Die Dinner-Events im Sommer habe ich als stressig in Erinnerung. Eine Vielzahl von Gästen sollte hier innerhalb kurzer Zeit bedient werden, was an jenem Abend nicht gelang. Es war laut, Gerichte wurden vertauscht und nacheinander ausgeliefert, so dass einige der Gäste an der Tafel hungrig warteten, während andere aßen oder bereits fertig waren. All dies war eingebettet in die bunte, relaxte Szenerie aus Reggae-Musik, Surfer-Shorts und rosa Sonnenuntergänge. Damals diagnostizierte ich, dass der Coolness-Faktor dem Service-Gedanken im Weg steht - ein Phänomen, das mir ansonsten eher in Großstädten begegnet ist. Heute glaube ich, dass der Unterschied zwischen der familiären Atmosphäre jetzt und den turbulenten Sommer-Monaten die Ursache war, und nicht der Coolness-Faktor. Die Jungs und Mädels waren angesichts der Enge des Areals und der Anzahl der Gäste schlicht überfordert. Das Essen ist gut, die Leute freundlich, und der Blick auf das Meer und den Strand unbezahlbar.

Wer mehr Inspiration sucht, kann sie hier finden:

Surfen

Wandern


Wie kommt man nach Arrifana?

Man erreicht Arrifana - wie wir - von Lisboa kommend mit den Überlandbussen von Rede Expressos ab dem Busbahnhof Sete Rios. Die Fahrt dauert fast vier Stunden und trotz eines kleinen Päuschens zwischen Flug und Busfahrt waren wir bei der Ankunft in Aljezur um 21:20 Uhr ordentlich geplättet. Von der Landschaft hat man um diese Uhrzeit wenig, umso mehr genoss ich die Kombination aus fahren und Musik hören. Fahren und Musik hören ist eine meiner liebsten Kombinationen zweier sich optimal ergänzenden Tätigkeiten. Ich könnte dies einfach stundenlang tun.

Man kann naturlich auch ein Auto mieten und ist dann deutlich schneller. Da ich aber surfen will, brauche ich kein Auto vor Ort. Selbst Zug fahren geht, die Verbindungen sind aber schlechter als mit dem Bus, es sei denn, man gelangt irgendwie nach Odemira, von wo aus es eine direkte Verbindung nach Lisboa gibt. Schneller noch geht die Anreise übrigens über Faro.

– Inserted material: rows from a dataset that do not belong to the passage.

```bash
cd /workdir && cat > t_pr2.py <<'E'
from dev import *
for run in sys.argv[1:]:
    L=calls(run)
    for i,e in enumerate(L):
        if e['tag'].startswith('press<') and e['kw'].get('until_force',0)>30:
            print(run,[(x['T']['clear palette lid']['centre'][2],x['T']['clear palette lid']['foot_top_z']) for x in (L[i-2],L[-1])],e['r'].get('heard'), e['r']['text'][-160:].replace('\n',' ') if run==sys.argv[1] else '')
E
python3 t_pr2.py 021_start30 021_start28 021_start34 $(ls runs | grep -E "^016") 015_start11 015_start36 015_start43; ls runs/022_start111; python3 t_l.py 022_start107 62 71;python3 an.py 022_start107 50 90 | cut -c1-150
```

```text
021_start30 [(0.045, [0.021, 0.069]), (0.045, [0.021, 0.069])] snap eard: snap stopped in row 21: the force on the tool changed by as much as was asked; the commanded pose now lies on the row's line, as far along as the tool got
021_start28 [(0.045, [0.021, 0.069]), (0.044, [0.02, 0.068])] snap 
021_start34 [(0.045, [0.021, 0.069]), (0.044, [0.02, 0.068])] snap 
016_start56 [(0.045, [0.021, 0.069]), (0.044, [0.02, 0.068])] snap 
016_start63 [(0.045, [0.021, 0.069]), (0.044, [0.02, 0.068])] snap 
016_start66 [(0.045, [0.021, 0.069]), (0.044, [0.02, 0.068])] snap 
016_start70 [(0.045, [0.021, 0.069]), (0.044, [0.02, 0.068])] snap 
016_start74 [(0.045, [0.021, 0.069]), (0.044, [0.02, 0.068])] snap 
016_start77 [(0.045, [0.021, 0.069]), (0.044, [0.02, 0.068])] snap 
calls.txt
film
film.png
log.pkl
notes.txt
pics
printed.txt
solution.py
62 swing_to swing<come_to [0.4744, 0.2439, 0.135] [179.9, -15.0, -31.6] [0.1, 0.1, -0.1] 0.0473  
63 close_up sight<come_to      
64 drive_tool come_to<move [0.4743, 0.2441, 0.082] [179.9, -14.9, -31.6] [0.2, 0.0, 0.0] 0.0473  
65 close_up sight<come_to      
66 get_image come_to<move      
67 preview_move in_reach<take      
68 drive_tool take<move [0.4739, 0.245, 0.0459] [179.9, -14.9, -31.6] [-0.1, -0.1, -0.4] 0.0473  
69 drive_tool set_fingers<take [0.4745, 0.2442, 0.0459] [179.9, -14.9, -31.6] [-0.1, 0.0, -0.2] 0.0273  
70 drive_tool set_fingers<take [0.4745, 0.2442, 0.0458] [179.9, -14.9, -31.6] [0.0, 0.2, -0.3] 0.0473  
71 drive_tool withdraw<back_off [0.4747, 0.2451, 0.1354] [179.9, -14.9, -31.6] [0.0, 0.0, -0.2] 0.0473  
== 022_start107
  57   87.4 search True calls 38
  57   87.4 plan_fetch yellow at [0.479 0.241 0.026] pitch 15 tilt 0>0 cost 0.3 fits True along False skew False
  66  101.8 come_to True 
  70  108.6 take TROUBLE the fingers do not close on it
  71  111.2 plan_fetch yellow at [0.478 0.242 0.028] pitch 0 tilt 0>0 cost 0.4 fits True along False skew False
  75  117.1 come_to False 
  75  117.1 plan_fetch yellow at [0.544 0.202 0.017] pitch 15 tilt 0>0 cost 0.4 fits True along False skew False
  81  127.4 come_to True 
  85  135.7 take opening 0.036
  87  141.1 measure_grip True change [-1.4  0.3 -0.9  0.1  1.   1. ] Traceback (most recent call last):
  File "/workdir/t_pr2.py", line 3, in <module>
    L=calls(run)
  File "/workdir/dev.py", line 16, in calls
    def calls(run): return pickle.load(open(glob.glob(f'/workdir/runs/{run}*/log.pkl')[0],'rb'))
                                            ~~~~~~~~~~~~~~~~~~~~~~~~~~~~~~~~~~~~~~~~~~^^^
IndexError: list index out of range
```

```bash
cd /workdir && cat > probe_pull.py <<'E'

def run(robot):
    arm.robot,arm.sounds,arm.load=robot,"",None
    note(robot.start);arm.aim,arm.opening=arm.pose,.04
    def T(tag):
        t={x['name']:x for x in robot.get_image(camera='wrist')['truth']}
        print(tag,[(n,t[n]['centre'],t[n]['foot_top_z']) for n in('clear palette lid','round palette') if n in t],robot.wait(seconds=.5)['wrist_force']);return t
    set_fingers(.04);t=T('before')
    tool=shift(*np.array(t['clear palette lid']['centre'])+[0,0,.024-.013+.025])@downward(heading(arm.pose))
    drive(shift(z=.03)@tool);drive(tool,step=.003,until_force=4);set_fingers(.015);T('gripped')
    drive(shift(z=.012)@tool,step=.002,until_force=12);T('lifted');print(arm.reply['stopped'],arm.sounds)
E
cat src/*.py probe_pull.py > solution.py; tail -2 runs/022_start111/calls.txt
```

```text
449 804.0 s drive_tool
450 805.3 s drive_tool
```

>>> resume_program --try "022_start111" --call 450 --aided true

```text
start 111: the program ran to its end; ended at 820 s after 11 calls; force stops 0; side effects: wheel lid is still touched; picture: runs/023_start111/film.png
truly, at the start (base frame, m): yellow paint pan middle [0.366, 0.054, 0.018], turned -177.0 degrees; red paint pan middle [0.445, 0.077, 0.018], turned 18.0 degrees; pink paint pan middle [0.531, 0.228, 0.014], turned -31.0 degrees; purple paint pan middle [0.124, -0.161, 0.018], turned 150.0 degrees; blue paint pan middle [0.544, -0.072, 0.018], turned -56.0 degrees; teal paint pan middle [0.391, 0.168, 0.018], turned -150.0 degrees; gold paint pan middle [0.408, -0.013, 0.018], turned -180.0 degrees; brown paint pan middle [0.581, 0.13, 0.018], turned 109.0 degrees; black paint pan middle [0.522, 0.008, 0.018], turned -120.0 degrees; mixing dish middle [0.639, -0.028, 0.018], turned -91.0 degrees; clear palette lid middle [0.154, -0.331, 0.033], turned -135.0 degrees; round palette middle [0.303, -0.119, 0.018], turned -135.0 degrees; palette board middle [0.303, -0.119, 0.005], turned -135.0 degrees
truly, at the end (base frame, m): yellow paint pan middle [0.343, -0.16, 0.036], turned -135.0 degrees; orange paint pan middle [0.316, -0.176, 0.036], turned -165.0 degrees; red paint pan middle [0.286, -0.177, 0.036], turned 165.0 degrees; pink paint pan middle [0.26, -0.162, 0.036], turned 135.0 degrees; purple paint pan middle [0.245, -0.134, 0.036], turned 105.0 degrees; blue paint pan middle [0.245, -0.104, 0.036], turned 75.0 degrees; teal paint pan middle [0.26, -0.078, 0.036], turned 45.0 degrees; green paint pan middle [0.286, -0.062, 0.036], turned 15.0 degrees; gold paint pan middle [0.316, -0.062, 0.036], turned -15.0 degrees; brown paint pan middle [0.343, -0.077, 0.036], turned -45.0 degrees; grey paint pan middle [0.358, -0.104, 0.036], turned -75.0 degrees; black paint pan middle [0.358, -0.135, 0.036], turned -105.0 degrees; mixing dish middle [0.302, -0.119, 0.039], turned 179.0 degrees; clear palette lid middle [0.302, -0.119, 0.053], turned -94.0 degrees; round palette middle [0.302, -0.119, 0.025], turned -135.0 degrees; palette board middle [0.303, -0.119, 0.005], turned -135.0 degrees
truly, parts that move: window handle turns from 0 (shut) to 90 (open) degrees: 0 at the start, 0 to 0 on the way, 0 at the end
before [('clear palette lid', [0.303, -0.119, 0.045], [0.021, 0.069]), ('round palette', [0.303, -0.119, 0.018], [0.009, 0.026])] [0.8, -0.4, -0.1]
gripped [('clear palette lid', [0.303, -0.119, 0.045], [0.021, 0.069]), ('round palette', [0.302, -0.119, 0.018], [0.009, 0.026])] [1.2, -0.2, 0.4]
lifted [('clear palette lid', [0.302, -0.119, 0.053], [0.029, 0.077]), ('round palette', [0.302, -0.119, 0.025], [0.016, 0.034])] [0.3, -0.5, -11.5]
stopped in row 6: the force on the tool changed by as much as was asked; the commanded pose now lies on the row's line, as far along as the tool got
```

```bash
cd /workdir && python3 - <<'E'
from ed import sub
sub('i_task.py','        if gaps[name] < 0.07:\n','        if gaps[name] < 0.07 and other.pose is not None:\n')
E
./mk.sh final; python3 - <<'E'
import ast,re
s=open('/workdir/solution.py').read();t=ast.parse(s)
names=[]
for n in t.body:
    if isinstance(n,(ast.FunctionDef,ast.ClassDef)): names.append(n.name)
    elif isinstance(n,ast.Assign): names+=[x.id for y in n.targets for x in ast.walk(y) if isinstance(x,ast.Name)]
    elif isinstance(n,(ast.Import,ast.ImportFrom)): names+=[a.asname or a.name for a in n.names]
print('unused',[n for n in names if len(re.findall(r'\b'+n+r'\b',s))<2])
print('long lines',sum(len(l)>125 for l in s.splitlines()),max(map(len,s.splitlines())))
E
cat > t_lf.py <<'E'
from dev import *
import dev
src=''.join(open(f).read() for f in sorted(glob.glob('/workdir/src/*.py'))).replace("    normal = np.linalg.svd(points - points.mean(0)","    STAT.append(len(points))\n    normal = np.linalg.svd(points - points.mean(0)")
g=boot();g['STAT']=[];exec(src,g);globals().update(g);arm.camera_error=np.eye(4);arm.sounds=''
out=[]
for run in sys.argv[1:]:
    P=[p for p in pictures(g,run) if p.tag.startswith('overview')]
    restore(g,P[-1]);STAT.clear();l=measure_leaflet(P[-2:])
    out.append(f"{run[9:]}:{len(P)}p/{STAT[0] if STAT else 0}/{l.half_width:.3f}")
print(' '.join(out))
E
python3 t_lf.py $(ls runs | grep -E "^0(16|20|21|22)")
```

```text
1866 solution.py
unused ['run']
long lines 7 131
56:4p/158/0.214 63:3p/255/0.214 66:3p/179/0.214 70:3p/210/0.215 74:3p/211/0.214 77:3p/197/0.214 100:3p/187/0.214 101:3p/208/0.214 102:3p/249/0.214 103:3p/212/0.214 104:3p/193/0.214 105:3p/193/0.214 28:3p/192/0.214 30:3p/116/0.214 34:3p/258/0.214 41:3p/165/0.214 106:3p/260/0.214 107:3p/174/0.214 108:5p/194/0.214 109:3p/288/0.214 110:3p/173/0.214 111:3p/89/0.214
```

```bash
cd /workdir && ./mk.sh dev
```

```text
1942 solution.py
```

Fazit: Eine kleine Auszeit vom Alltag lohnt sich immer.

Der Mensch entspannt sowieso am besten, indem er etwas tut. Warum also nicht surfen oder wandern? Bei Sarah und Aldo bekommt man darüber hinaus noch die Gelegenheit, zu erleben, was wirkungsvolle Kundenbindung bedeutet: Ich kenne niemanden, der nicht gerne noch einmal wieder käme, in die Arrifana Surf Lodge. Auch Daniel war begeistert und wird vermutlich noch anderen davon erzählen.